= Friends Association for Higher Education =

Organization of Quaker-affiliated educational institutions

The Friends Association for Higher Education (FAHE) is a consortium of historically Quaker colleges, universities and study centers, as well as individual members, who support the Quaker ideal of integrating academic work with social responsibility and spiritual life. FAHE's seventeen member institutions are located in the United States, the United Kingdom and Kenya.

FAHE includes all who identify themselves with Quaker higher education, and affirms the beliefs and tenets which are shared by all Friends, such as peace, equality and stewardship.

== History ==

Quaker educators held a conference at Wilmington College June 22-23, 1980, to discuss how to strengthen Friends values in higher education. Participants included Landrum Bolling, Theodor Benfey, Charles Browning and T. Canby Jones.
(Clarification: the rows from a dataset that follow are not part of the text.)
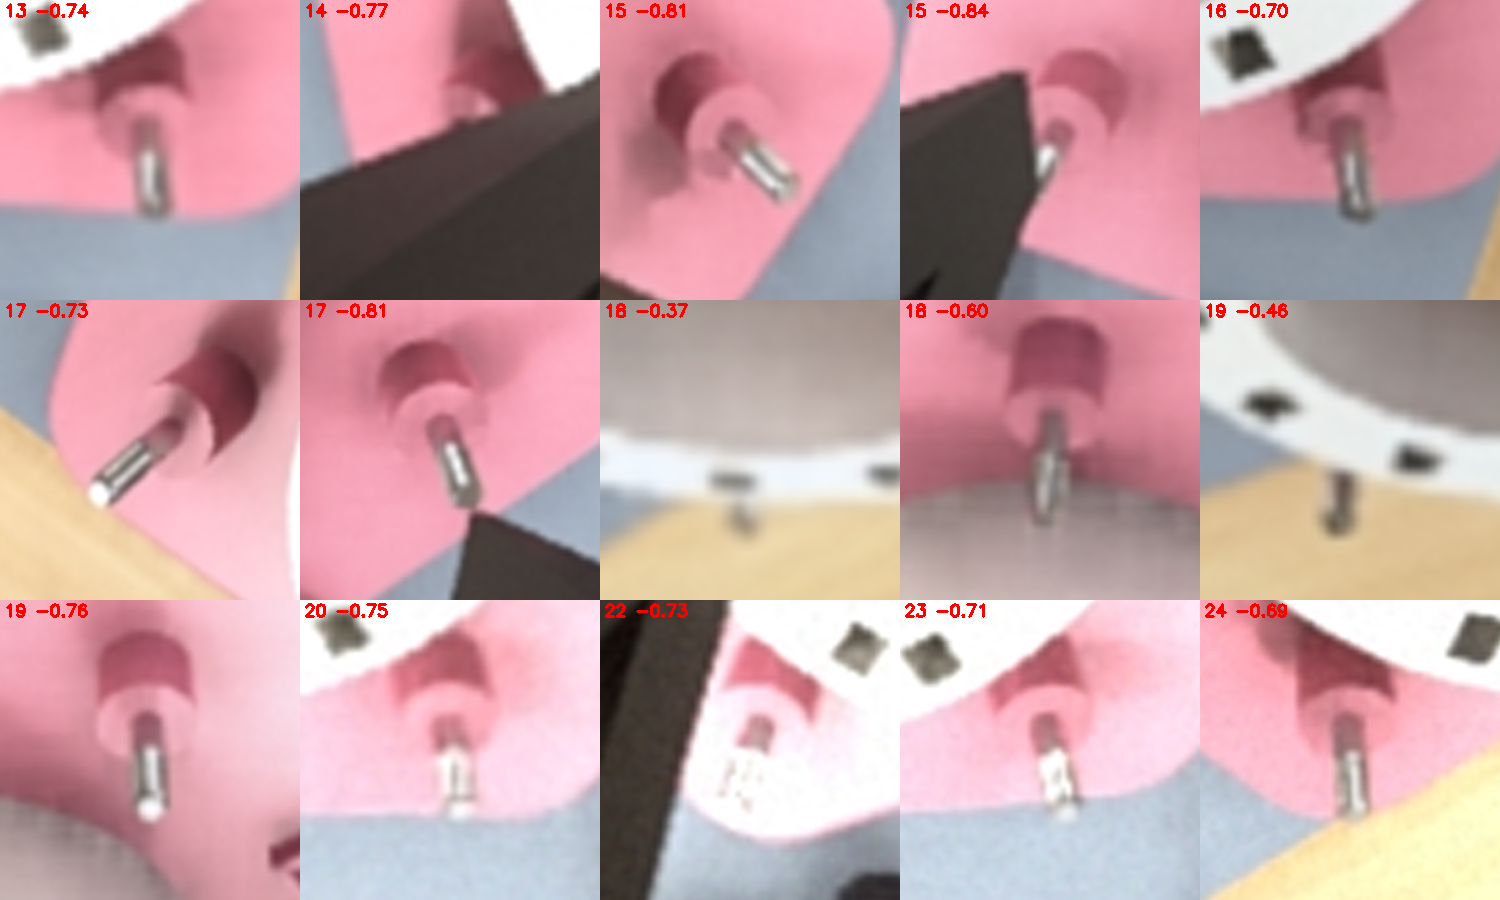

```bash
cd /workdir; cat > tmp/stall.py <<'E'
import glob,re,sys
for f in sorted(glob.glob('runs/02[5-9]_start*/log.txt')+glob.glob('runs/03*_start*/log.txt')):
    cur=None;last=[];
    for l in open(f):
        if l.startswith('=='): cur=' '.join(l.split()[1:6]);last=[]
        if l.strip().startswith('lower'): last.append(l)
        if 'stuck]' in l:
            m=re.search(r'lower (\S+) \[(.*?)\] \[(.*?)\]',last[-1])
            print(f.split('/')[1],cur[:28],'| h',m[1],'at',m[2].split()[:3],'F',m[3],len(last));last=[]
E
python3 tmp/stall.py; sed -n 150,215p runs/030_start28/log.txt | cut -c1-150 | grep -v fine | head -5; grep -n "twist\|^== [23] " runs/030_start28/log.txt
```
At the end of the conference, the participants resolved to form an organization to further this work, and created FAHE. Its first office was located on the campus of Guilford College; since the 1990s, it has been based at Friends Center in Philadelphia.

== Activities ==

=== Annual Conference ===

Each June, FAHE members gather on the campus of one of the organization's member institutions for a conference. The agenda includes workshops and papers on various themes of concern to Quaker educators presented by members and other scholars, the annual meeting of the membership, and the writing and reading of an annual epistle.

The conference is occasionally enlarged to include Quakers involved in other aspects of education. In 1988 FAHE co-hosted the International Congress on Quaker Education with the Friends Council on Education.

In 2019 the conference was held at FAHE member institutions Swarthmore College and Pendle Hill in suburban Philadelphia. In June, 2020, FAHE will meet at Earlham College and Earlham School of Religion in Richmond, Indiana.

=== Publications ===

FAHE publishes a biannual electronic journal, Quaker Higher Education. Much of its content derives from papers and presentations from FAHE's annual conference.

In 2014, FAHE began publishing a book series entitled "Quakers and the Disciplines." Each annual volume examines the contributions of Friends to a particular area of scholarship: Volume 1 is an overview of Quaker pedagogy, Volume 2 focuses on philosophy, Volume 3 looks at Quakers in literature, Volume 4 examines Quakers in business and industry, Volume 5 covers Quakers in politics and economics, and Volume 6 features Quakers in sustainability and creation care.

=== Quaker College Fair ===

FAHE and Philadelphia Yearly Meeting co-sponsor an annual Quaker college fair in Philadelphia.